Allah daha beterinden korusun...
KIRIN HEYKELLERİ
Kars'ta tarihi bir konağın süs havuzunun kıyısındaki kadın heykelini kırmışlar.
Yine halk ozanı Şeref Taşlıova'nın sazının kolunu...
Yakalanmış bu işi yapanlar.
Belediye başkanı açıklıyor:
Gençler şakalaşırken olmuş...
Sen onu git TBMM'de anlat da alkışlasınlar...
***
İslam dini yasaklamadı mı bu putları?
Peygamberimiz 630 yılında Mekke'yi ele geçirince buna benzer heykelleri kırıp attırmadı mı?

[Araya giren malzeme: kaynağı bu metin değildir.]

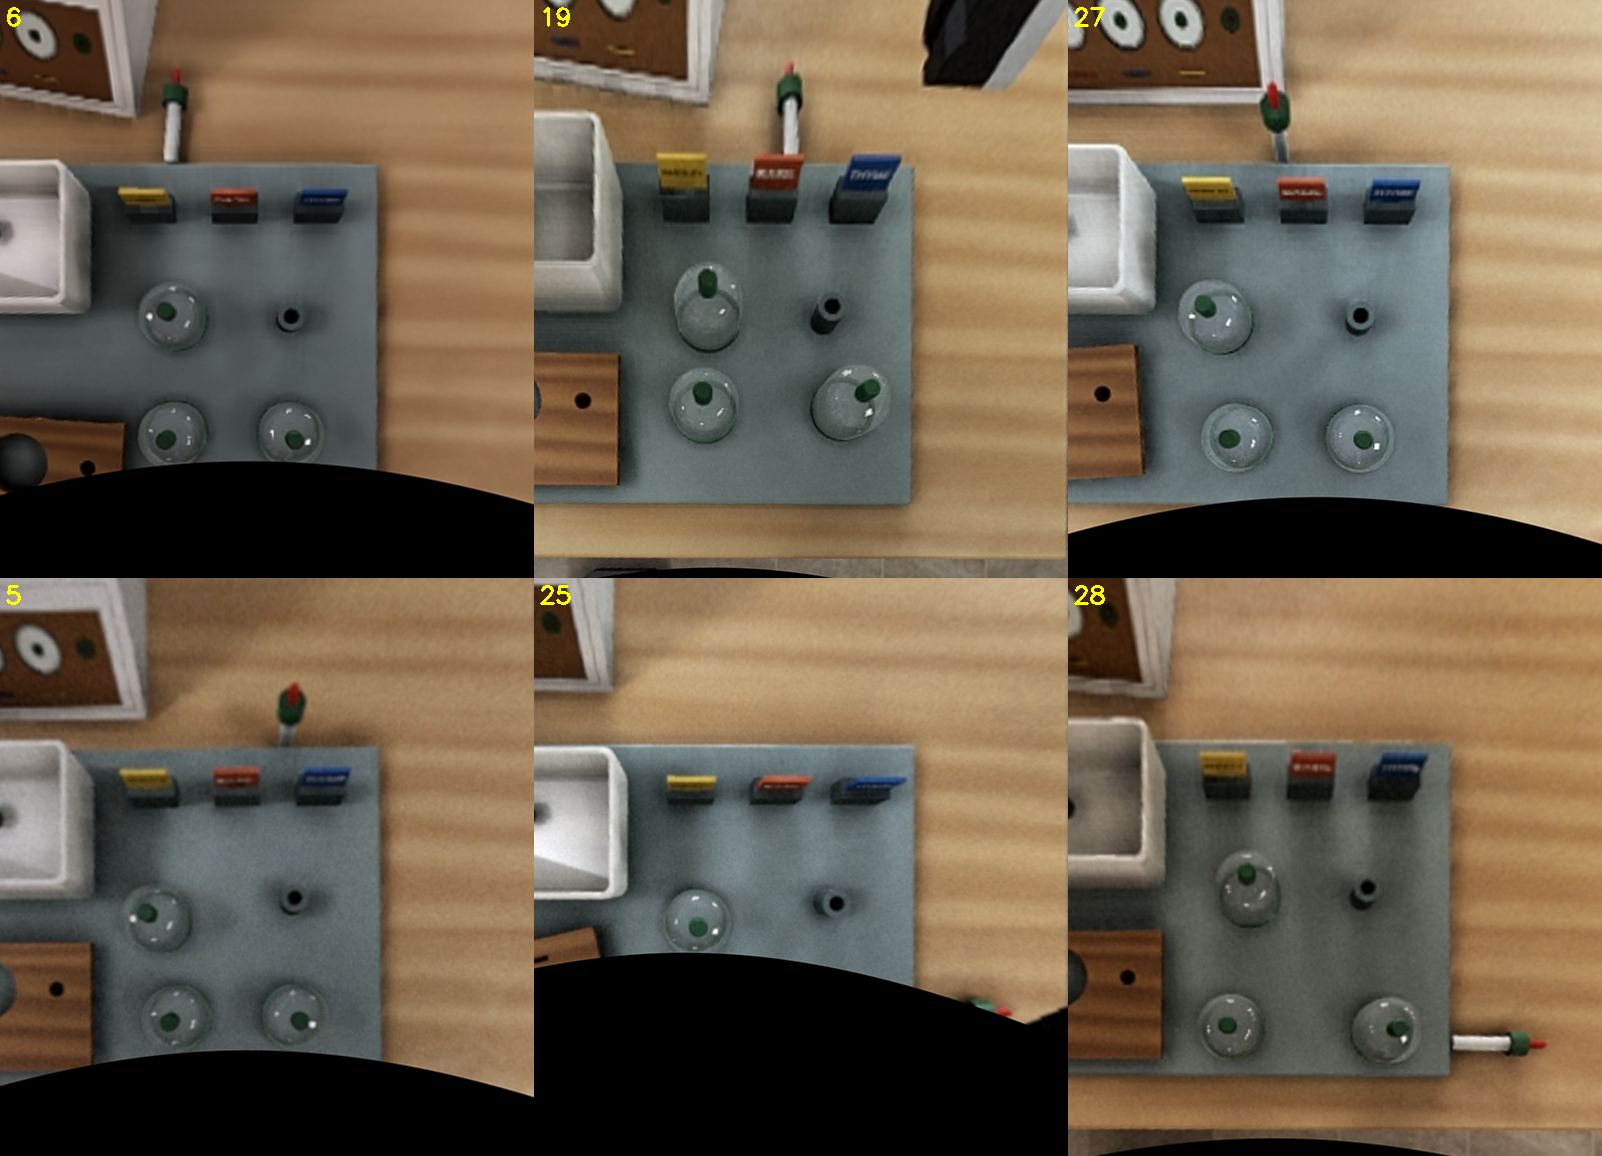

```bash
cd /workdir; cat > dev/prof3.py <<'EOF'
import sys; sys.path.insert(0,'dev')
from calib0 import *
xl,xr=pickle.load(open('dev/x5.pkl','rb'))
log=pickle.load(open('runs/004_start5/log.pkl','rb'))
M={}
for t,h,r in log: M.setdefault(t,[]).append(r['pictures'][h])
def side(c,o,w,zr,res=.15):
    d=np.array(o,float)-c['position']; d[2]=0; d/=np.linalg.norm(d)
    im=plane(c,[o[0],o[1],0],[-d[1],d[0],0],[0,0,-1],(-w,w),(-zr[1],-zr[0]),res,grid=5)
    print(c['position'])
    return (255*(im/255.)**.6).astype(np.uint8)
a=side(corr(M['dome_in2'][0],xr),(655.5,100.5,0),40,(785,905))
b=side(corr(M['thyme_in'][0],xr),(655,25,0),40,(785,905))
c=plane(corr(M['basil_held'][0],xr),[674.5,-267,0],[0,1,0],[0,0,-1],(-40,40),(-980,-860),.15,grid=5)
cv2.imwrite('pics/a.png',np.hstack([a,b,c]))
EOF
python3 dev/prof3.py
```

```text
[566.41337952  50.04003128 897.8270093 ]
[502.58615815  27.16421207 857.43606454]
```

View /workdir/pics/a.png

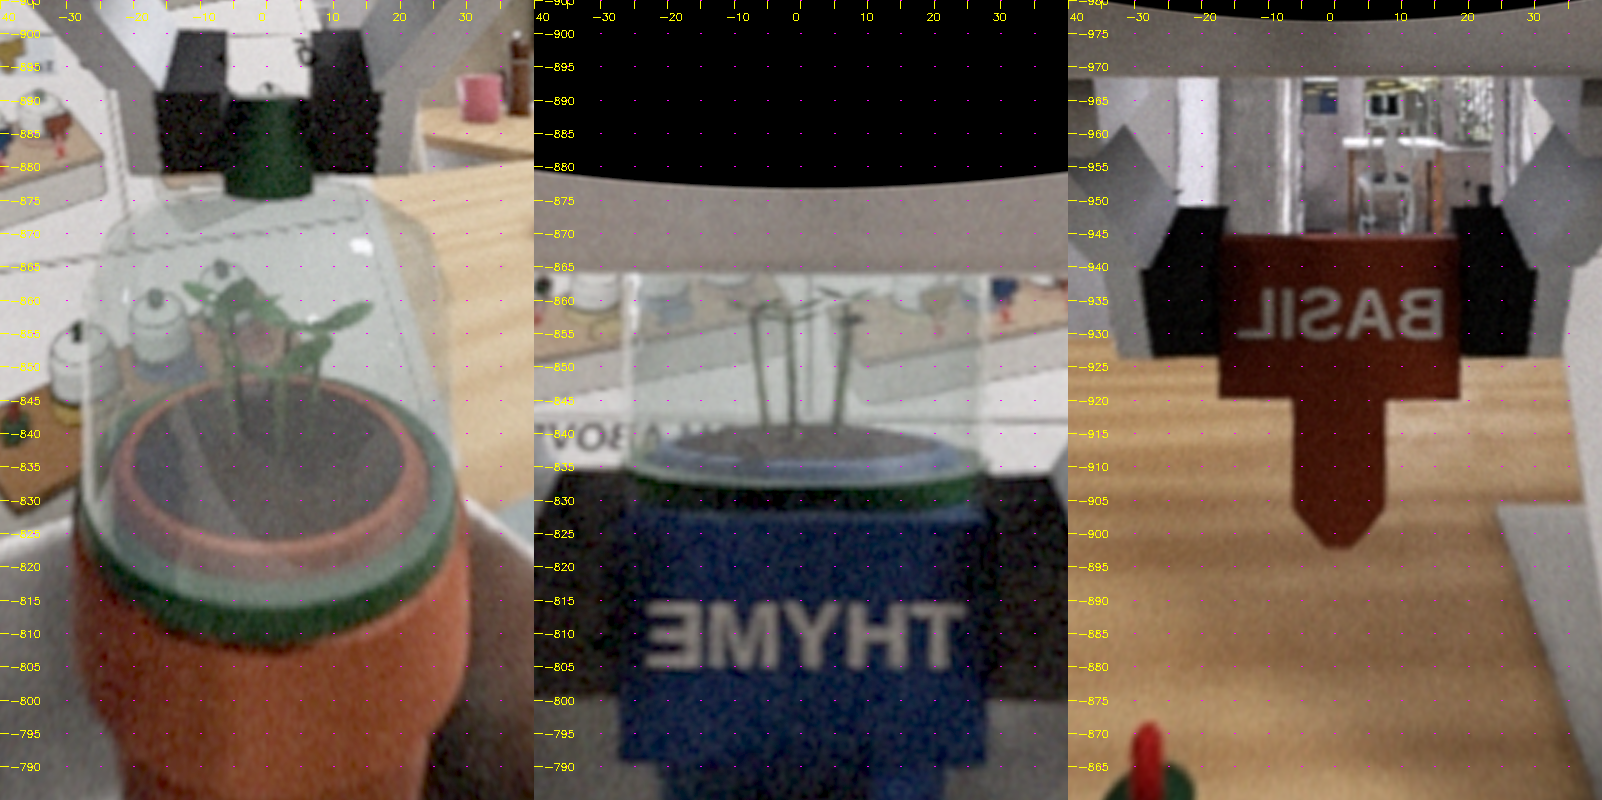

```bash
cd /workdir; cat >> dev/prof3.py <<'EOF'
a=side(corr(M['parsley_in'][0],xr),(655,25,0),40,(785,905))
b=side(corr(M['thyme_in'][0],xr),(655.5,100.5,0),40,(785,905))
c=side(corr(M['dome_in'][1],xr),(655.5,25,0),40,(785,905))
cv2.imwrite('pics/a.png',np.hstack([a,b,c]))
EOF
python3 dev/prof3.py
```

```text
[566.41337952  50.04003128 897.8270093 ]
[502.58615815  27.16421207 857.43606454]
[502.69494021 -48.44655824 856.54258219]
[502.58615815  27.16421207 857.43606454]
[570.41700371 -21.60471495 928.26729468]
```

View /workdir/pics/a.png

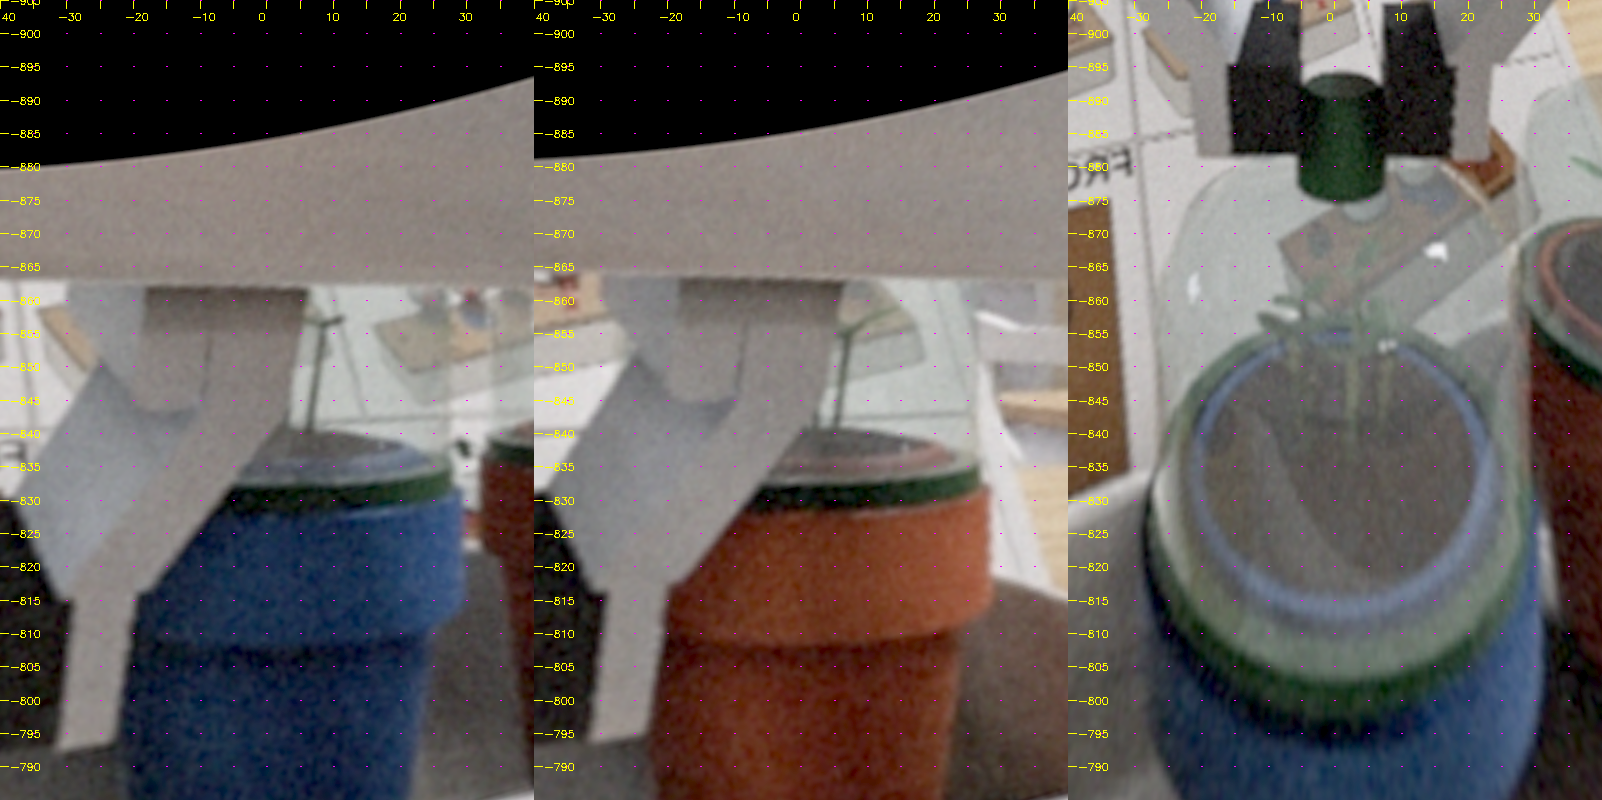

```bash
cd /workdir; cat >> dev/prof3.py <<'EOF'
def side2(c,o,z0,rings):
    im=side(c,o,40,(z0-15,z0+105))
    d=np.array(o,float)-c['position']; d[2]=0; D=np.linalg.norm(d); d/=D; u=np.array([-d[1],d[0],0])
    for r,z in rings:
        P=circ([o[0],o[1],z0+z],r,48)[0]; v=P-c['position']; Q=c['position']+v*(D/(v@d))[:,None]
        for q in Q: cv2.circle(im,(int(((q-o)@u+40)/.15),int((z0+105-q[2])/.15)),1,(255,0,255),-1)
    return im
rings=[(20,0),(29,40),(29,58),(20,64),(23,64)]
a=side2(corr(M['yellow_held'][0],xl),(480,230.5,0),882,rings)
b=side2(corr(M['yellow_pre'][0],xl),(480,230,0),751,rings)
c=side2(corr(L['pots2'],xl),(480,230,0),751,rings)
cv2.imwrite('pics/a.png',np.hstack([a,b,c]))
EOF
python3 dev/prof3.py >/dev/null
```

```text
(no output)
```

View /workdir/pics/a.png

Eeee, mümin gençlik de böyle yapacak...
Heykel gördü mü vuracak, kıracak; Allah'a hizmet edecek; dinin emrini yerine getirecek.
Şaka gelmesin size...
Hadi canım sen de... demeyin.
Böyle yetiştiriliyor şimdi çocuklarımız...
Daha beş yaşındaki yavruların başına sarık sarıp eli değnekli cüppelilerin karşısına dikiyorlar şu İstanbul'da...
Onlara ezberletiliyor: Elif, be, te...
Atma, diyorsunuz değil mi?
Ben de size 'İyi uykular' diyorum.
Ben gördüklerimi yazıyorum.
Şu İstanbul'un yoksul bölgelerini gezin; görün.
Fakir fukara çocukları minik mollalara çevrilmek isteniyor.
Polis haddine mi karışsın?
Savcılar hele bir onlara dokunsunlar bak bakalım yeni HSYK adamı ne yapar?
Ben de diyorum ki:
-Devam mümin gençler...
Türkiye, putçu Mekke'dir...
Kırın şu putları da fetheyleyin yeniden.
Dar-ül harb'i dar-ül İslam yapın...
DOĞAN HIZLAN'A SAYGI
Cumhurbaşkanlığı Kültür Sanat Büyük Ödülleri bu sene doğru adreslere gitti. Sanat tarihçisi Semavi Eyice, hat sanatçısı Hasan Çelebi, şair Sezai Karakoç ve eleştirmen Doğan Hızlan...
Pek çok insan eleştirmen kimdir; eleştiri nedir bilmez.
Eleştirmen; var olan kültür eserlerini bize gerçek değeri ile tanıtan; onun sırlarını açığa çıkartan kültür insanıdır. Siz bir şiir yazarsınız... O şiirin sanat eseri mi yoksa sıradan bir söz yığını mı olduğunu eleştirmen gösterir. Bir resmin değerini; bir heykelin kıymetini; bir romanın edebiyat tarihi içindeki yerini bize gösteren eleştirmendir.
Özetle eleştirmen; kültür varlıklarını havalandırır, onu hak ettiği sandalyeye oturtur.
Türkiye'de bunu en iyi yapan isim de Doğan Hızlan'dır.
Bu büyük insan; hem yazdıkları ile hem de hayat tarzı ile Türkiye'de kültür-sanat ortamının yükselmesine çok katkıda bulundu ve bulunmaya da devam ediyor.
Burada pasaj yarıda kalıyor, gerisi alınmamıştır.